Once you've built an audience, yes. Generating the audience is a one-time, evidence-grounded step that isn't instant, but after that you can open a free-form chat and ask your personas new questions whenever they come up, with no recruiting, scheduling, or survey fielding. The personas remember earlier sessions, so you can return days later and continue the thread rather than starting cold. This makes ongoing, low-overhead questioning practical for the small questions you'd never stand up a formal study or survey to answer. One limit to know: personas are scoped to a single study, so "over time" means across the life of a research project, not a permanent panel you query indefinitely.

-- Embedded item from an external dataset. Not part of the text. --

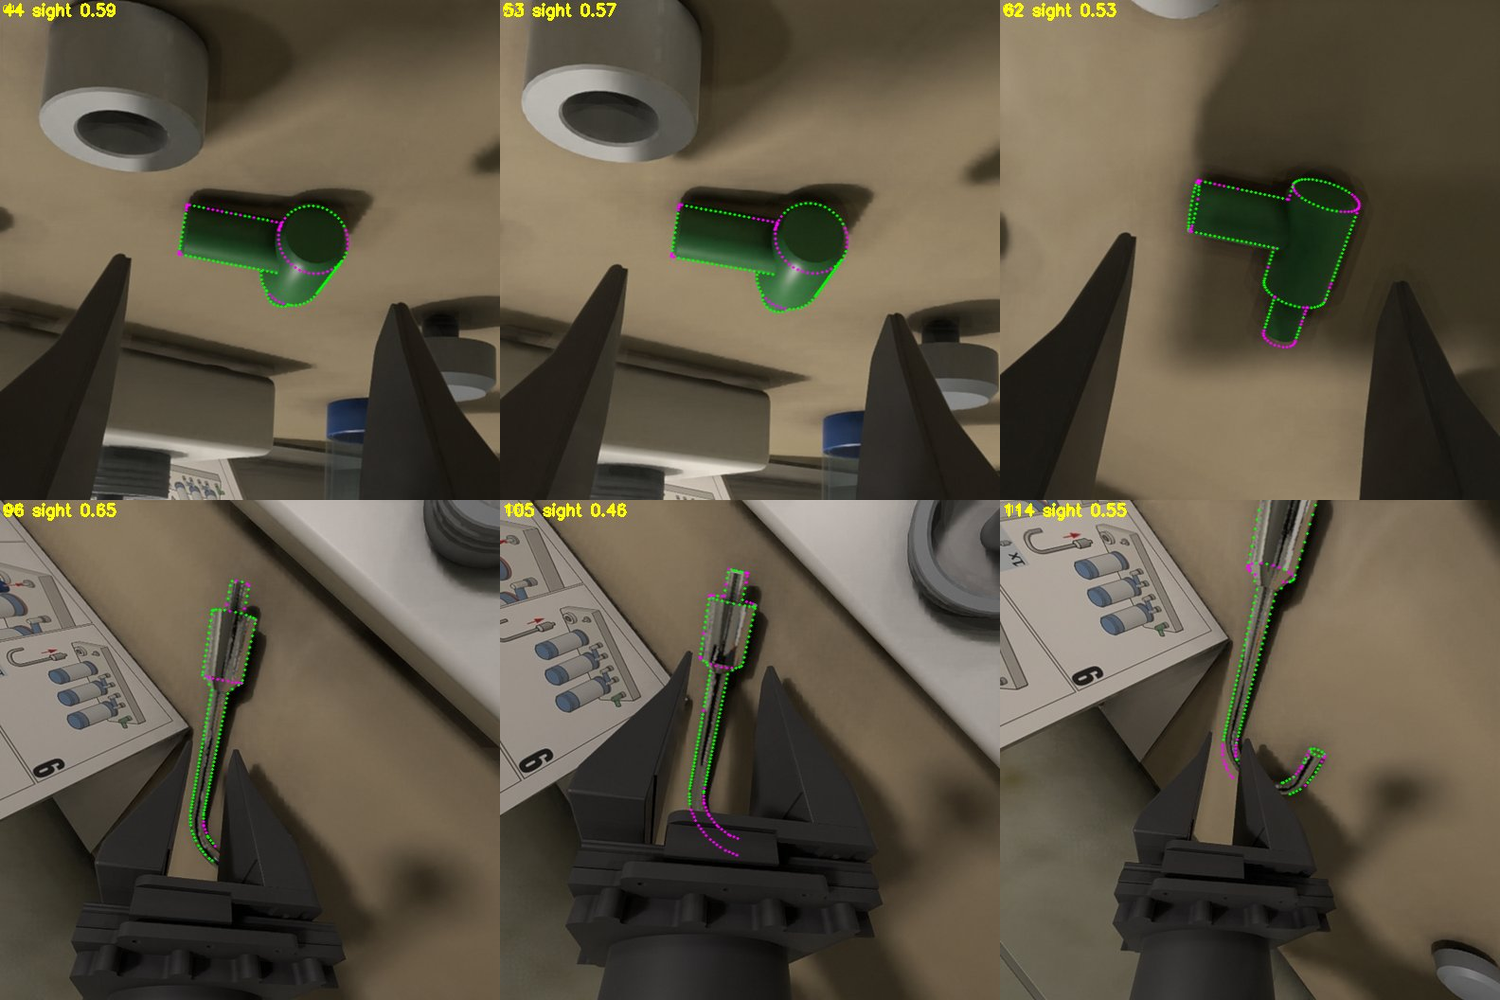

Whenever being wrong is expensive and hard to undo, and in a few specific cases regardless of stakes. Statistically-bounded numbers (a price-switch percentage with a confidence interval) need real-respondent sample size. Claim substantiation for regulatory, label, or advertising use needs real-respondent data. Anything that depends on reacting to a visual mockup, prototype, or interactive flow needs real users, because synthetic personas respond to text, not designs. And actual in-product behavior is captured by analytics and real usability sessions, not simulated. In every workflow pattern, synthetic handles direction, breadth, and speed, and the decisive, irreversible calls still go to humans.

Not strictly. Two of the three common patterns pair it with human research (synthetic before human, or human before synthetic), and that pairing is where most high-stakes value comes from. But the third pattern runs synthetic on its own: a steady loop of quick, lower-stakes questions against an existing audience, where the realistic alternative isn't a panel, it's not asking the question at all. The honest framing is that synthetic is an augmentation layer. It's genuinely useful standalone for fast, directional, ongoing questions, and it should not be the last word on a decision where being wrong is costly. Match the pattern to the stakes and it earns its place either way.